Ага, доползли наконец, а уже почти совершенно темно. Он с тупым вниманием озирает места, в которые его занесло, и позднее опишет эту сердечную муку пребывания в самом сердце России с каким-то болезненным, неостывающим чувством, а ведь пройдет с того первого дня уже девять лет:

«Я содрогнулся, оглянулся тоскливо на белый облупленный двухэтажный корпус, на небеленые бревенчатые стены фельдшерского домика, на свою будущую резиденцию – двухэтажный, очень чистенький дом с гробовыми загадочными окнами, протяжно вздохнул. И тут же мутно мелькнула в голове вместо латинских слов сладкая фраза, которую спел в ошалевших от качки и холода мозгах полный тенор с голубыми ляжками: «… Привет тебе… при-ют свя-щенный…» Прощай, прощай надолго, золото-красный Большой театр, Москва, витрины… ах, прощай…»

Больница оказывается обширной. Известное дело, земство не канцелярия, делает свое полезное дело расчетливо, однако с мудрым размахом. Тоже, конечно, ворует, но все-таки меньше, а потому под больницу куплен помещичий дом, окруженный парком насажанных лиственниц, которые местные жители бранно именуют немецкими елками, с фасадом на озеро, образованное плотиной, перегородившей местную речку. Двадцать четыре общие койки. Восемь для острых инфекций да родильные две. Итого…

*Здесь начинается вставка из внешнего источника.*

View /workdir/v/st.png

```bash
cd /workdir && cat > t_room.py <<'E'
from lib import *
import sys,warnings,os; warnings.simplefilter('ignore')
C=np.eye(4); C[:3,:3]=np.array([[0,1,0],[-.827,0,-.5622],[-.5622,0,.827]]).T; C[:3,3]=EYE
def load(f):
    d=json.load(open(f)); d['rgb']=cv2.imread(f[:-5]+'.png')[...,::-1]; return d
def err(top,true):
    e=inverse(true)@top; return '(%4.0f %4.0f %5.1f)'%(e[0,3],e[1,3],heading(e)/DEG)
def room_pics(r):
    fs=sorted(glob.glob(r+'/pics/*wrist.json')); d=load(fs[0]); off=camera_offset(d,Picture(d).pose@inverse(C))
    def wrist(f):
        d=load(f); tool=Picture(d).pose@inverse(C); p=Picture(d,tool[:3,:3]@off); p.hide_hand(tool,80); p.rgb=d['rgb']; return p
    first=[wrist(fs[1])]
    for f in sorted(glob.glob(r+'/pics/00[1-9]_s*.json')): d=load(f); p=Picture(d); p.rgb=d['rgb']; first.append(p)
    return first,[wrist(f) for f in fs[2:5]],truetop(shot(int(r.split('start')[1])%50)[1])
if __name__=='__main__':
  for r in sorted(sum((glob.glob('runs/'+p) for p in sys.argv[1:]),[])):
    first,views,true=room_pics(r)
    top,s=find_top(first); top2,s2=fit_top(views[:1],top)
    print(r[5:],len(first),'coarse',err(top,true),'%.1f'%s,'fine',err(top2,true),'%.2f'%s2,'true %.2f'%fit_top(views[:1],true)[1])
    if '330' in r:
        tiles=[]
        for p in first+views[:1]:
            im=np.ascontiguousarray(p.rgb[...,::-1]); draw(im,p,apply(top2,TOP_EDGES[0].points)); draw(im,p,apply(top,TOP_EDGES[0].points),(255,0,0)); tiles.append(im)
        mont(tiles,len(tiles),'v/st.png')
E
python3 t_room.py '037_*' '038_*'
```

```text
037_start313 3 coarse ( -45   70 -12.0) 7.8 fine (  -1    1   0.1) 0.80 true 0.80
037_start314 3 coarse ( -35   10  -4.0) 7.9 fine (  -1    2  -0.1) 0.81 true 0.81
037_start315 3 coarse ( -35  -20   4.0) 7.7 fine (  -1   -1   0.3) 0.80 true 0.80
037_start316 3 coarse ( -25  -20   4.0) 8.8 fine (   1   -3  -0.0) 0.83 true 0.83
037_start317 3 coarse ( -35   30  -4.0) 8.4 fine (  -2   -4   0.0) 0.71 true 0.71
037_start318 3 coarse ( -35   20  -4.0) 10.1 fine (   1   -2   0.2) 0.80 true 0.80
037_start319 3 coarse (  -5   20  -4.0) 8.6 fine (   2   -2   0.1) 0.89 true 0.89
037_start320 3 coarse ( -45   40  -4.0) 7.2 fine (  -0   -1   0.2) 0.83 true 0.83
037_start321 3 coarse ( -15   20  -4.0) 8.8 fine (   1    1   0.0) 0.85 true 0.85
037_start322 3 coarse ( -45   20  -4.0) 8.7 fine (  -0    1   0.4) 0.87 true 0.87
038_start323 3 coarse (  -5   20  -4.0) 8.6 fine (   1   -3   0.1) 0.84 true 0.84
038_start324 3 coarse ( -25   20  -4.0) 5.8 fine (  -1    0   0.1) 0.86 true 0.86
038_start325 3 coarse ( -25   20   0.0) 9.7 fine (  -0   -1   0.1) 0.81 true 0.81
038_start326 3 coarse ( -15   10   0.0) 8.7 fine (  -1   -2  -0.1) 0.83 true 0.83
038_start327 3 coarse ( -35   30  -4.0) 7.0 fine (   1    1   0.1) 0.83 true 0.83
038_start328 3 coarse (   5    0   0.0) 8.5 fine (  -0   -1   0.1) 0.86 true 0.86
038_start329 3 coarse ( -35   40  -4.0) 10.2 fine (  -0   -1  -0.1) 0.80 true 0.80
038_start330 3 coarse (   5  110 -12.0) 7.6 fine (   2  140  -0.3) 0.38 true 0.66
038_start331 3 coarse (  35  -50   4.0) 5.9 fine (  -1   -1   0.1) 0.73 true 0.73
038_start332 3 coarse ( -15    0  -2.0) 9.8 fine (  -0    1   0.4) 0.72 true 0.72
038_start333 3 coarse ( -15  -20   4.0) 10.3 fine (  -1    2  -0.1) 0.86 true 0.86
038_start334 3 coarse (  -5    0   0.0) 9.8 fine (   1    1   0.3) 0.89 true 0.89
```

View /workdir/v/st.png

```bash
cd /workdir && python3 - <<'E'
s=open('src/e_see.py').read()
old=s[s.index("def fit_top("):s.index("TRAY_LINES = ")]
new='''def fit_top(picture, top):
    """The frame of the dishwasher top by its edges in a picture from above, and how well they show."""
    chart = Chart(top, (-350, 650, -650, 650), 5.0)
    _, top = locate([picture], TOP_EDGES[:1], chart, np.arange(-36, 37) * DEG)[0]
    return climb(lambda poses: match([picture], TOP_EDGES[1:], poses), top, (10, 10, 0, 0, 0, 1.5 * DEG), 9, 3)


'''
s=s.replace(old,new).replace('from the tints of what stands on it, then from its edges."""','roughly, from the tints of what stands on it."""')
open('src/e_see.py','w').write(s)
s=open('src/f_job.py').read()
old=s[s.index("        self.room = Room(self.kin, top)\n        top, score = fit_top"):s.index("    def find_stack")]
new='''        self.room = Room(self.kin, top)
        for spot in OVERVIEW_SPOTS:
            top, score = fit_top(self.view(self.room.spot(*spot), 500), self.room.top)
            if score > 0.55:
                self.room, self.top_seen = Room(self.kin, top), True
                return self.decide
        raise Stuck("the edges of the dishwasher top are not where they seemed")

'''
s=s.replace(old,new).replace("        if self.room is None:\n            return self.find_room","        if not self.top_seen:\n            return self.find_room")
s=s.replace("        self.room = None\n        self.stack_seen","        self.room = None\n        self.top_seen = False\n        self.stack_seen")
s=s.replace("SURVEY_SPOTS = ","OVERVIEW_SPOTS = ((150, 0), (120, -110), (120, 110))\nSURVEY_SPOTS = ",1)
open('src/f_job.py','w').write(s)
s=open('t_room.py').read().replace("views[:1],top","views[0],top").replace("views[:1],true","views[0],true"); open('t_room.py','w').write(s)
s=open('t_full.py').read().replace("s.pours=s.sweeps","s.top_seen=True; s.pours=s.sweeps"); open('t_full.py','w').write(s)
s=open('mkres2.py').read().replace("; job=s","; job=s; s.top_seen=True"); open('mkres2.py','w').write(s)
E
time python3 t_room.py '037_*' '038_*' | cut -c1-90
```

От холодного ужаса ему в один прием не удается все эти койки вместе сложить. Какое-то невероятное выходит число, и если все эти койки заполнят больные, что непременно случится, он с ними сойдет непременно с ума.

Один он, один!

С какой-то отчаянной злобой, не покидавшей его, то и дело повторяет он это противное слово.

Впрочем, земские порядки все-таки хороши, это уж аксиома, а с аксиомой спорить нельзя, невозможно, если бы даже кто захотел. Очевидная вещь! Его предшественник, Леопольд Леопольдович Смрчек, московский университет, по национальности чех, просидевший в этой дыре десять лет, не ведал никакого ограничения в средствах и был замечательный человек. Завел операционную. Телефон. Библиотеку. Аптека прекрасная есть. И понакупил на земские деньги черт знает чего. Столицам подстать. Глаза разбегаются. Невозможно высчитать, чего же тут нет. Есть, кажется, всё.